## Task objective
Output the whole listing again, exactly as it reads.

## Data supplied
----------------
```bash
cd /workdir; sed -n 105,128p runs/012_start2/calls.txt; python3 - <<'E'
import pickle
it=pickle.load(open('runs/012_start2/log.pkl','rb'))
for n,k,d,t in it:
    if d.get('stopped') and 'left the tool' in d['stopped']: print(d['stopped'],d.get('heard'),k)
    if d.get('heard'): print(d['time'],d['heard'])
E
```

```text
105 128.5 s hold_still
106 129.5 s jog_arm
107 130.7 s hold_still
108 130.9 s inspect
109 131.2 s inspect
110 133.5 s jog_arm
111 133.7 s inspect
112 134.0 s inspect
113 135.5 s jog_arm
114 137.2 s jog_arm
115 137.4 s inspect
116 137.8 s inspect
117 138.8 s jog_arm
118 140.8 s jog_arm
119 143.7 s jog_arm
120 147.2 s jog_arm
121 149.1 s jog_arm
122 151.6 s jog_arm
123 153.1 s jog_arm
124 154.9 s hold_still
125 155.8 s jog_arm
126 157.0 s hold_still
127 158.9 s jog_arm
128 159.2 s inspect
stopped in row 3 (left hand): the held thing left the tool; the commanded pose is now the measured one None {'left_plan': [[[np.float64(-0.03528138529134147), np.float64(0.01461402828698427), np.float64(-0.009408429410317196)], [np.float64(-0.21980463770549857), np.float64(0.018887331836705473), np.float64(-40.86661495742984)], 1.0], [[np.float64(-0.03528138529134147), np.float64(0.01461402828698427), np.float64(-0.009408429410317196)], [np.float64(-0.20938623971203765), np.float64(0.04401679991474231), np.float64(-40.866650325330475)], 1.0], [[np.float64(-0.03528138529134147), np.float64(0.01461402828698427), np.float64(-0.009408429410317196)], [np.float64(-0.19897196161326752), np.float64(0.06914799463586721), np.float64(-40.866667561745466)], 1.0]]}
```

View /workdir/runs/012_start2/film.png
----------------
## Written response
```bash
cd /workdir; sed -n 105,128p runs/012_start2/calls.txt; python3 - <<'E'
import pickle
it=pickle.load(open('runs/012_start2/log.pkl','rb'))
for n,k,d,t in it:
    if d.get('stopped') and 'left the tool' in d['stopped']: print(d['stopped'],d.get('heard'),k)
    if d.get('heard'): print(d['time'],d['heard'])
E
```

```text
105 128.5 s hold_still
106 129.5 s jog_arm
107 130.7 s hold_still
108 130.9 s inspect
109 131.2 s inspect
110 133.5 s jog_arm
111 133.7 s inspect
112 134.0 s inspect
113 135.5 s jog_arm
114 137.2 s jog_arm
115 137.4 s inspect
116 137.8 s inspect
117 138.8 s jog_arm
118 140.8 s jog_arm
119 143.7 s jog_arm
120 147.2 s jog_arm
121 149.1 s jog_arm
122 151.6 s jog_arm
123 153.1 s jog_arm
124 154.9 s hold_still
125 155.8 s jog_arm
126 157.0 s hold_still
127 158.9 s jog_arm
128 159.2 s inspect
stopped in row 3 (left hand): the held thing left the tool; the commanded pose is now the measured one None {'left_plan': [[[np.float64(-0.03528138529134147), np.float64(0.01461402828698427), np.float64(-0.009408429410317196)], [np.float64(-0.21980463770549857), np.float64(0.018887331836705473), np.float64(-40.86661495742984)], 1.0], [[np.float64(-0.03528138529134147), np.float64(0.01461402828698427), np.float64(-0.009408429410317196)], [np.float64(-0.20938623971203765), np.float64(0.04401679991474231), np.float64(-40.866650325330475)], 1.0], [[np.float64(-0.03528138529134147), np.float64(0.01461402828698427), np.float64(-0.009408429410317196)], [np.float64(-0.19897196161326752), np.float64(0.06914799463586721), np.float64(-40.866667561745466)], 1.0]]}
```

View /workdir/runs/012_start2/film.png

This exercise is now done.